Janey March, the heroine of Susie Boyt's first novel The Normal Man, remembers telling that one when she was six, enjoying watching her audience wonder if she really understood it. She learnt it, and millions more like it, from her beloved father who was to die when she was 11. She is generous with his jokes now, offering them to her readers with cheerful prodigality: she's that kind of girl.

Janey is on holiday from college as the story begins. Generally, she is happy to tramp around London alone, singing old songs, visiting exhibitions or hunting out unusual things, "sorrel, sporrans, sepia greeting cards, shimmering 3D pictures of the Virgin Mary", but this weekend is the tenth anniversary of her father's death and she has just been dumped by her actor boy-friend. She decides to go to a party. Here, to her joy, she encounters a Normal Man. Handing him a drink, she is jogged and cuts her arm badly enough to go to Casualty. He takes her, looks after her and, we gather, will probably stay with her for a long time.

It's a tiny story, but Boyt handles it beautifully. She is a perceptive writer - touching and extremely funny. She takes us in and out of Janey's mind, recalling her blissful childhood and her bewildered grief, her recourse to comfort food and her subsequent starvation, the intensity of her existence. With easy confidence she plays with time: as the glass breaks in Janey's hand "in an instant she pictured herself looking back at the event in time to come and murmuring `That was the first wound he ever gave me' ". And just as confidently, she plays with words, spicing her text with songs, puns, poems and playground rhymes.

"What's the fastest cake?" Janey asks herself, and answers, "Scone". From the icing which her grandmother scorned for its frivolity, to the custard creams at the end this book is a confection built upon confectionery. It is crisp, sweet and light, but it is also satisfyingly full of delicious chewy bits, an inspired and original recipe.

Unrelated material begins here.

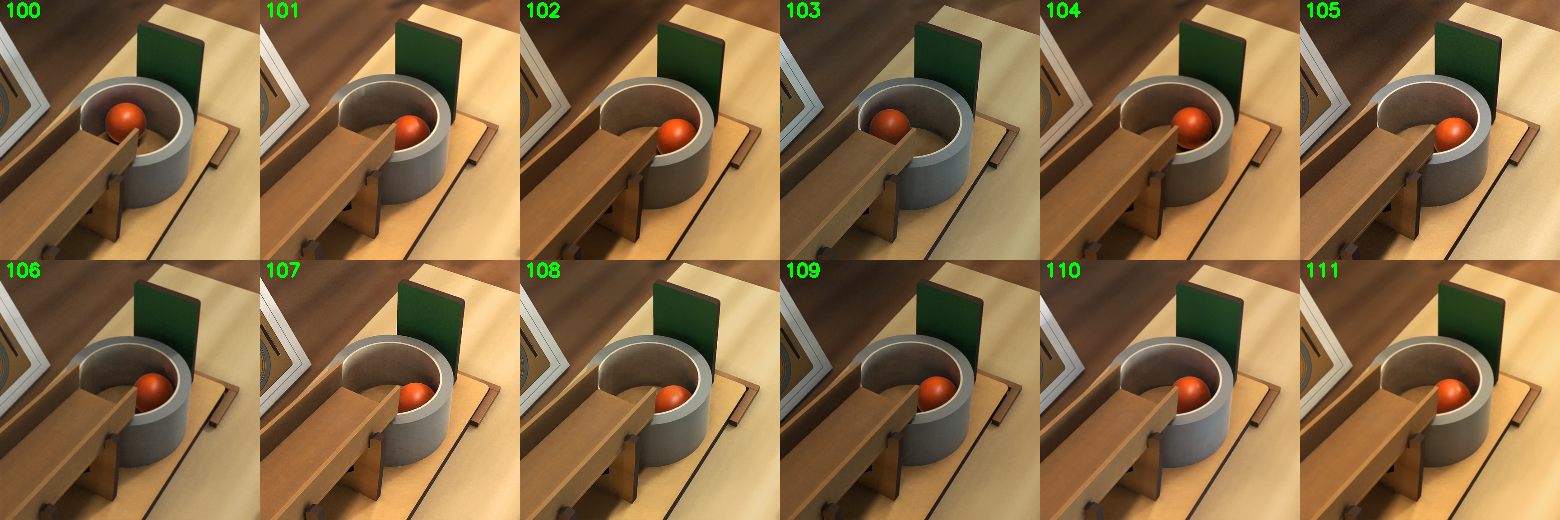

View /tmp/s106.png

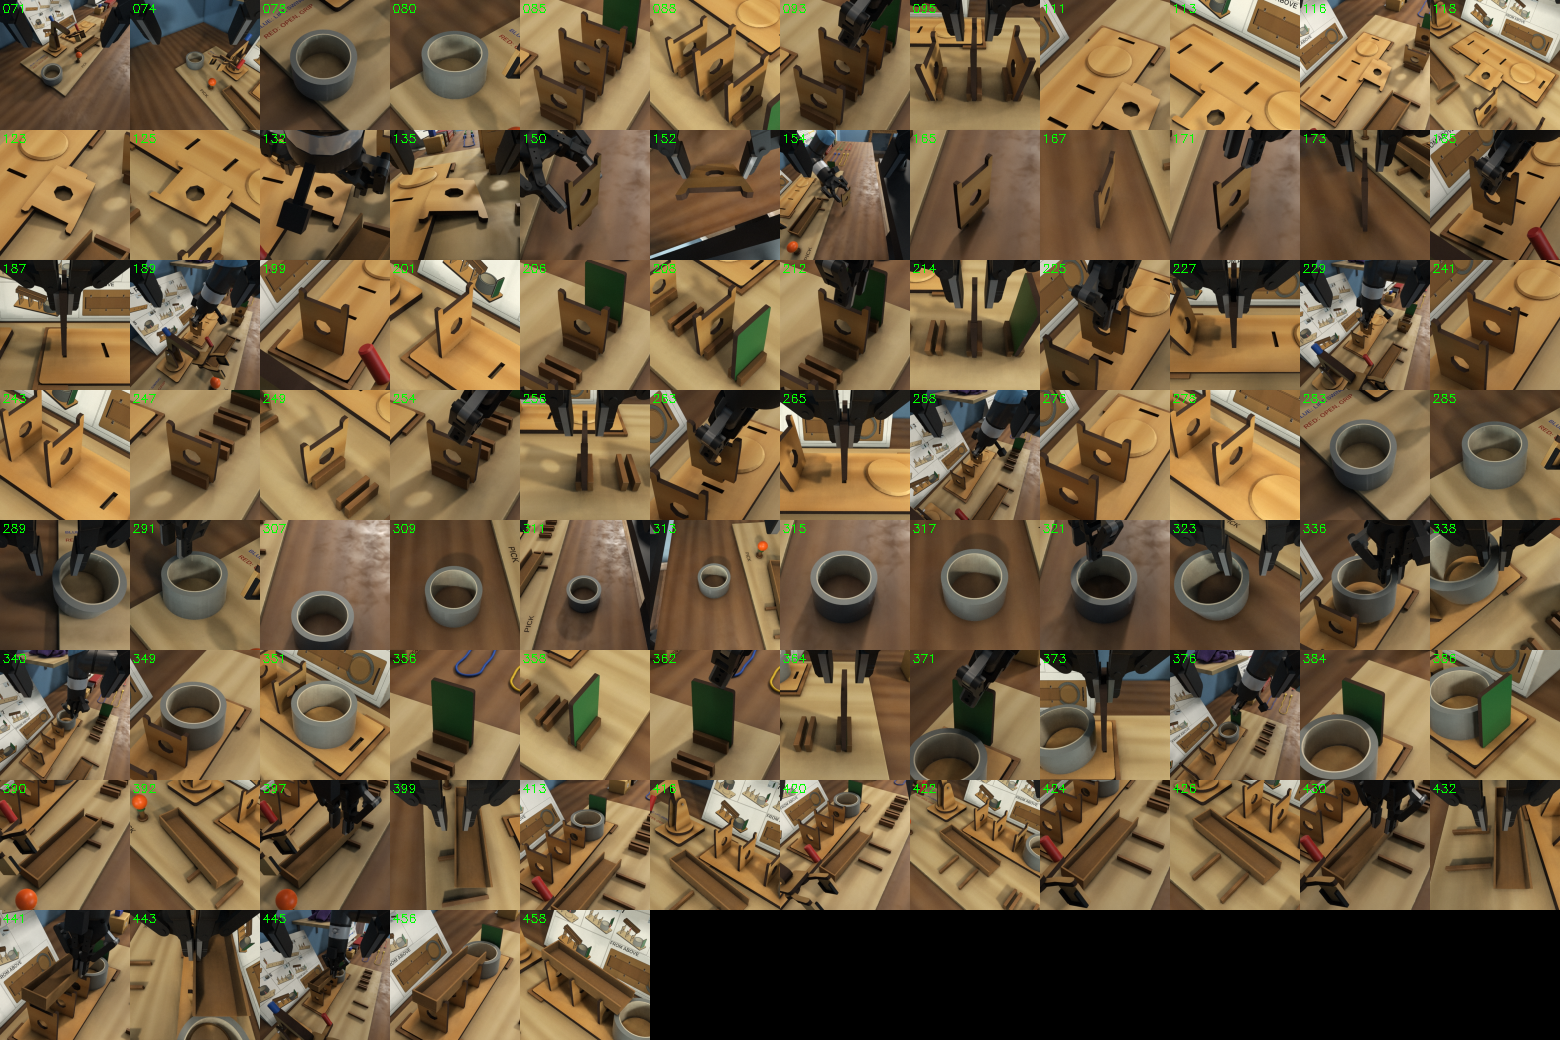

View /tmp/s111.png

The protagonist of Michael Palin's first novel also suffers the traumatic early loss of his father, but he doesn't so much take to ptisserie as analgesia. Instead, he adopts Hemingway, turning his bedroom into a shrine to the great man's memory and filling it with almost-souvenirs - a poster, a typewriter and an army belt that are quite like the originals. His name is Martin, he is 36, unmarried and the deputy manager of a Suffolk post- office.

In perennial anorak, cycle-clips and bobble-hat, Martin is a pretty hopeless chap, but he achieves a kind of greatness when he almost foils a wicked scheme to transform his old post-office into an international telecommunications centre. To spur him on, he receives a supernatural pat on the back from, we assume, the spirit of his father, and is almost re-incarnated as Hemingway.

Palin has devised an intricate plot and he displays prodigious knowledge of the details of Hemingway's life, but that is, sadly, not quite enough to make a good novel. His writing is patchy: physical descriptions are often slight. When buttocks are slender, chests are thin and legs - and even breasts - are slim, the vocabulary seems undernourished. Martin gets through gallons of vodka, tequila, whisky, grappa, beer and wine whilst working towards his apotheosis. Even his dreary almost-girlfriend manages the odd pina colada.

For a short book, it has a cast of thousands. We meet a dozen residents in the first chapter and the introductions continue until the last page. There are enough minor charcters to rival Tolstoy. Yet for all these cavils, there are some grand, Python-esque moments. I cherish the scene where useless, hung-over Martin decides to end it all. Hoping to be gored to death, he tries to persuade a bull to charge at him. Alas, it proves to be a bullock and runs away.